Examples incllude the following:
Of the 16 reports that involved a potential exposure to viruses or bacteria, three workers were bitten or scratched by an animal, two were pricked by a needle and three were splashed by contaminated liquids.What this demonstrates all too vividly is that when working with live animals the protective, high-containment suits are inadequate to prevent infectious exposures via bites and scratches. Stuff happens, and workers are not always prepared with respiratory and eye protection for splashes or simply inhaling the bugs they study. Work-related infections are sometimes not diagnosed early enough to prevent exposure to the surrounding community.
Three workers each filed a report for a Feb. 9 incident involving a mouse that had been exposed to Yersinia pestis, the bacterium that causes the plague. One worker was weighing the mouse's spleen and dropped the petri dish containing the possibly infected organ. None of the three workers was wearing any respiratory protection, so they were put on antibiotics until the spleen tested negative for Yersinia pestis. After this accident, USAMRIID decided workers would weigh tissue in snap-cap vials instead of petri dishes.
Last June, a lab technician working with a primate infected with the Ebola-Zaire virus noticed a 1-centimeter tear in the right index finger of the worker's protective blue suit. The inner glove had not been punctured, and the technician's finger had no breaks in the skin, so the incident was deemed to have "negligible risk of disease."

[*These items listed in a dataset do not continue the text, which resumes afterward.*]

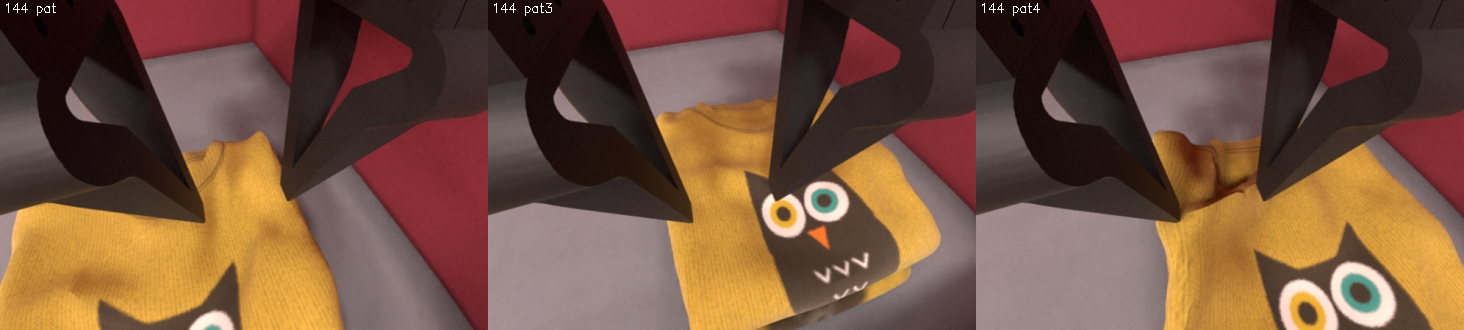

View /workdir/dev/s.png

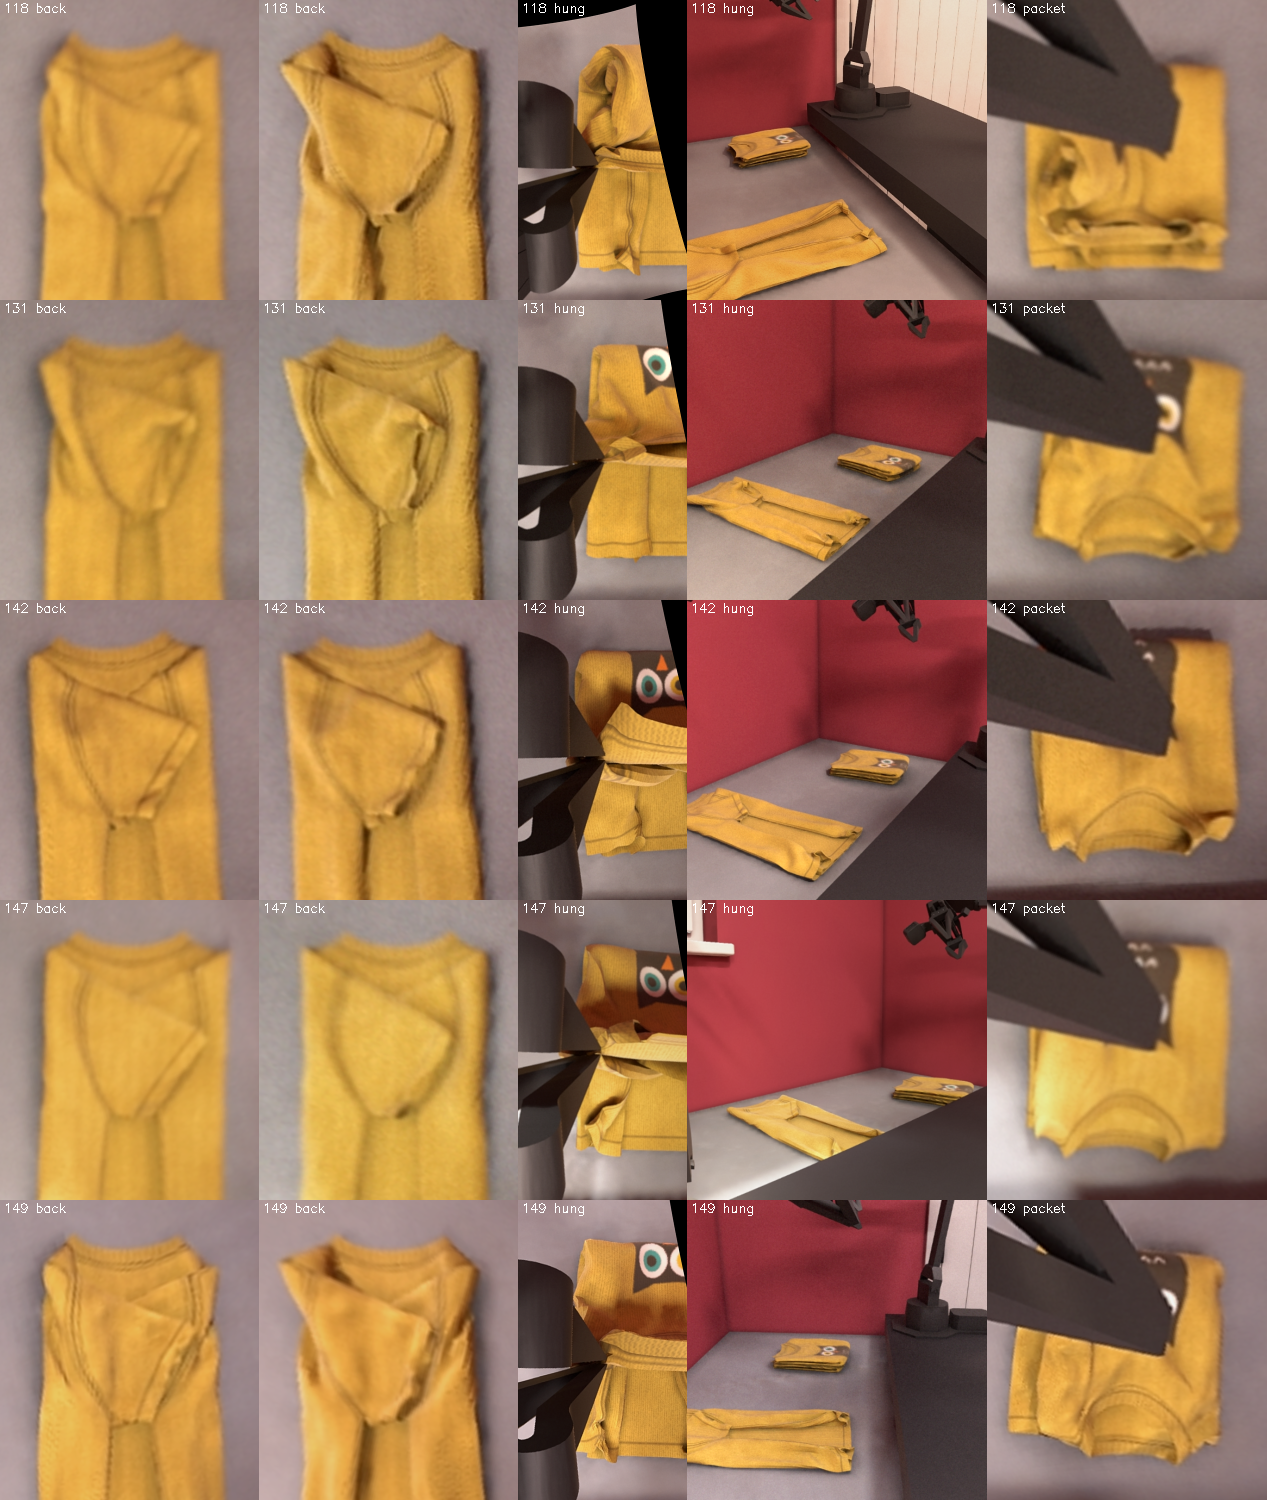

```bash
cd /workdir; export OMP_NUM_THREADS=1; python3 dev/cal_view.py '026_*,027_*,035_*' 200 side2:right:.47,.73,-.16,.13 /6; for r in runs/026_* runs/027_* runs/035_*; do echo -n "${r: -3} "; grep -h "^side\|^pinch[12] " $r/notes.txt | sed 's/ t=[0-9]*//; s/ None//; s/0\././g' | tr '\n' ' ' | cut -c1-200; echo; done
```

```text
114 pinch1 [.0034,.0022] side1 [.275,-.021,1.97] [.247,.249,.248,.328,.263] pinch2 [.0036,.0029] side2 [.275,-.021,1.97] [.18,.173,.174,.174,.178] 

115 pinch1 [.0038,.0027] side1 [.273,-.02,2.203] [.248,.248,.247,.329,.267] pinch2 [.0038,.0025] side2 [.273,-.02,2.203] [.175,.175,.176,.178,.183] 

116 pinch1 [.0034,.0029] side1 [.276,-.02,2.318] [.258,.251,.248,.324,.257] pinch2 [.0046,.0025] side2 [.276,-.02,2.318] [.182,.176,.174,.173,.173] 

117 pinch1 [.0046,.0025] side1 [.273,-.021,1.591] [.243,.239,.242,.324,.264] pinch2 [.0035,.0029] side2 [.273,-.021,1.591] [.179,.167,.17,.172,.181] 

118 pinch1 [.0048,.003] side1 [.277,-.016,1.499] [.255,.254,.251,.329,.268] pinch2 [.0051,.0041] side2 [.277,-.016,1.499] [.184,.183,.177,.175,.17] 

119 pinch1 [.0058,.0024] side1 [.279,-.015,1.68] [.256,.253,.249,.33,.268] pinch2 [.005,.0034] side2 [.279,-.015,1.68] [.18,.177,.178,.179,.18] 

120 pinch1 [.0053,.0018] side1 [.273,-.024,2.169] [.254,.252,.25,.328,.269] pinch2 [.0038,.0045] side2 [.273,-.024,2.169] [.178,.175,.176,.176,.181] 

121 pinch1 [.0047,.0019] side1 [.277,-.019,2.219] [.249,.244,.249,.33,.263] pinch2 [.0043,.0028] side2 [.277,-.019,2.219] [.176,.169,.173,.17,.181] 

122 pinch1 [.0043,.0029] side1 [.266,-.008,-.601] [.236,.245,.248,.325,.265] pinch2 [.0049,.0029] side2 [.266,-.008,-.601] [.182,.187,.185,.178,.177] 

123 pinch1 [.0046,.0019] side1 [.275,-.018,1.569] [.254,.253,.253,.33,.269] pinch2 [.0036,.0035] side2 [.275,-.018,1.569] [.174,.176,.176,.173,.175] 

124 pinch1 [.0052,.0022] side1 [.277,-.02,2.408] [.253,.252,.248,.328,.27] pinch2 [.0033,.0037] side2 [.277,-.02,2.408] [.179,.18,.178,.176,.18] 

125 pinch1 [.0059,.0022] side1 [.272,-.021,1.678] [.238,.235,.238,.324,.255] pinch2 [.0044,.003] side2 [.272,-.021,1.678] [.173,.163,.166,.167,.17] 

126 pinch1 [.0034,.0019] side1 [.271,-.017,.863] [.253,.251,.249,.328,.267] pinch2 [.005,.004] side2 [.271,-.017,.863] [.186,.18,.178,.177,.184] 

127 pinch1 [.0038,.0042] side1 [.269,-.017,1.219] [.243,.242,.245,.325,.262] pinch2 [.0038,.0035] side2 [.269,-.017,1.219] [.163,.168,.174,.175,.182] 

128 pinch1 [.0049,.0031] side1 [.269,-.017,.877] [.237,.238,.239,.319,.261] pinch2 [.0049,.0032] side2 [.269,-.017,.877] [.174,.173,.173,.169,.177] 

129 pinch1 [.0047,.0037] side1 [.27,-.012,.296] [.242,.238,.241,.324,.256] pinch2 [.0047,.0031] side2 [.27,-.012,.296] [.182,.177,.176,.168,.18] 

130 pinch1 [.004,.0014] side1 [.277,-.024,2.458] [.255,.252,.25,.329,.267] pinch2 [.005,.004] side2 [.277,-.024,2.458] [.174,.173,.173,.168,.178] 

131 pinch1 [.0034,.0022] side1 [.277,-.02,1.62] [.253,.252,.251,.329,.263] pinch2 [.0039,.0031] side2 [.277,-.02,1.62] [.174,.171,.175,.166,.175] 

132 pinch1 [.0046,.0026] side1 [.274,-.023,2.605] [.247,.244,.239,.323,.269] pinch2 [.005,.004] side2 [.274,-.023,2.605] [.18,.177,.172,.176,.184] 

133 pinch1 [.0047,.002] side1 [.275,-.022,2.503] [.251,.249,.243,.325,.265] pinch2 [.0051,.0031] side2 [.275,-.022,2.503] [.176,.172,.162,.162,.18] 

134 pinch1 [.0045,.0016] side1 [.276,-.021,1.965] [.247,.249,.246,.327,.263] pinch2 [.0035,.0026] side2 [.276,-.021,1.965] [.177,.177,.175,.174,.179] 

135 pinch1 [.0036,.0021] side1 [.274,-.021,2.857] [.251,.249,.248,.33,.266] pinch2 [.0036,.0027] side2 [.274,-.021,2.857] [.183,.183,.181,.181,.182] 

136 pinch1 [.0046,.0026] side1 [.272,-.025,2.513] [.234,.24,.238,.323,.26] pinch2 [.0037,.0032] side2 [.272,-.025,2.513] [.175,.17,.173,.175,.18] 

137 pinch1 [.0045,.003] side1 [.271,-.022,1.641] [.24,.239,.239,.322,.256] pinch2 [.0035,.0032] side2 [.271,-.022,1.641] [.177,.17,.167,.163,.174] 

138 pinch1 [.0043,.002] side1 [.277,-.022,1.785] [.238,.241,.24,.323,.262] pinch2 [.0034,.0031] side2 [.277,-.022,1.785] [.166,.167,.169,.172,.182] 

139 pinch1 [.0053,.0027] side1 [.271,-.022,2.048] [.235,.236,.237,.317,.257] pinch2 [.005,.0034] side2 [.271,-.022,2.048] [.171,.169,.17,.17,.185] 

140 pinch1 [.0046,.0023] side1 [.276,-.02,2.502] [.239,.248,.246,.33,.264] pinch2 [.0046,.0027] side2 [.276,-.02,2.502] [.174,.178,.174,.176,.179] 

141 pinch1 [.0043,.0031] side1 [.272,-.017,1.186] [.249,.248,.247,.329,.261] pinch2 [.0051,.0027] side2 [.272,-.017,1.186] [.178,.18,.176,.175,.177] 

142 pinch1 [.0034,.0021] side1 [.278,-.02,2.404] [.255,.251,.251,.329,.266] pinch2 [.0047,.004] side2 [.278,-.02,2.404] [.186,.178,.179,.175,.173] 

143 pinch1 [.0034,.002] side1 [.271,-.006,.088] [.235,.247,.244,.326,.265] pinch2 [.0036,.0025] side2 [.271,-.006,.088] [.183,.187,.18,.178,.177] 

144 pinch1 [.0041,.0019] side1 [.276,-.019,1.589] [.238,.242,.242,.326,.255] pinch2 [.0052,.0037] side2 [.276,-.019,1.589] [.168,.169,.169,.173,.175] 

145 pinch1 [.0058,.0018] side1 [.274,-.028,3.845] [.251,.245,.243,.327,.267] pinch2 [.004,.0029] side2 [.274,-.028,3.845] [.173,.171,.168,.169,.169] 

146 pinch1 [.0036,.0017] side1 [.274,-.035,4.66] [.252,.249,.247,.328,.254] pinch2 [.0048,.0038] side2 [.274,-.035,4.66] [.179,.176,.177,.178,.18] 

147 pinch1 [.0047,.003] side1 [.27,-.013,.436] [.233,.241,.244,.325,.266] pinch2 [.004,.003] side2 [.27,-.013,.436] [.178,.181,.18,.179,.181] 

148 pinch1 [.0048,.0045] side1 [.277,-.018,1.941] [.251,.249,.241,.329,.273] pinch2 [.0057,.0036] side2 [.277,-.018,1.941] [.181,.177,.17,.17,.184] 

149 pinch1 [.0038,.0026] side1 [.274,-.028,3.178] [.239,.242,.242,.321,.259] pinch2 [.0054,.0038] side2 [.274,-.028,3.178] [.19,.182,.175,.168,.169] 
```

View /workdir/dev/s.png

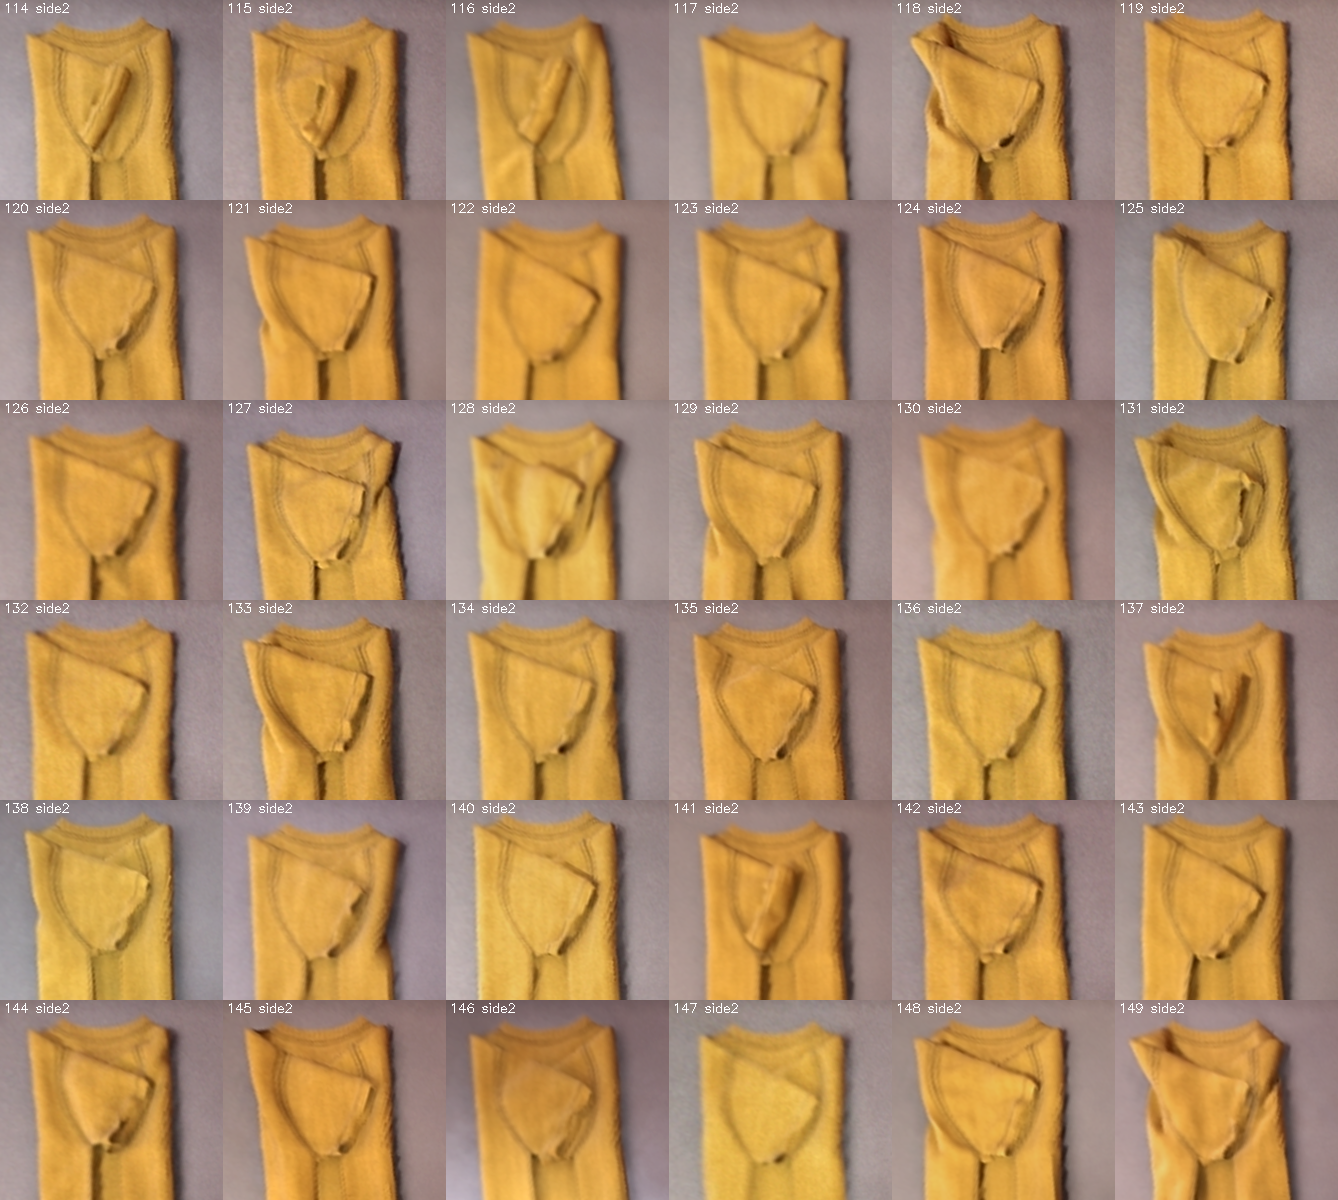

The NY Times looked at the safety issue over the entire industry, in "Safety Rules Can't Keep UP With Biotech Industry:
One study, reviewing incidents discussed in scientific journals from 1979 to 2004, counted 1,448 symptom-causing infections in biolabs, resulting in 36 deaths. About half the infections were in diagnostic laboratories, where patient blood or tissue samples are analyzed, and half in research laboratories.
But that may be a “substantial underestimation,” the study’s authors wrote, because many incidents are never made public. The study was done by two biosafety experts and published in the book “Biological Safety: Principles and Practices.”
1 comment:
Well, the Amerithrax documents already painted a picture of lax containment and personal protection practice.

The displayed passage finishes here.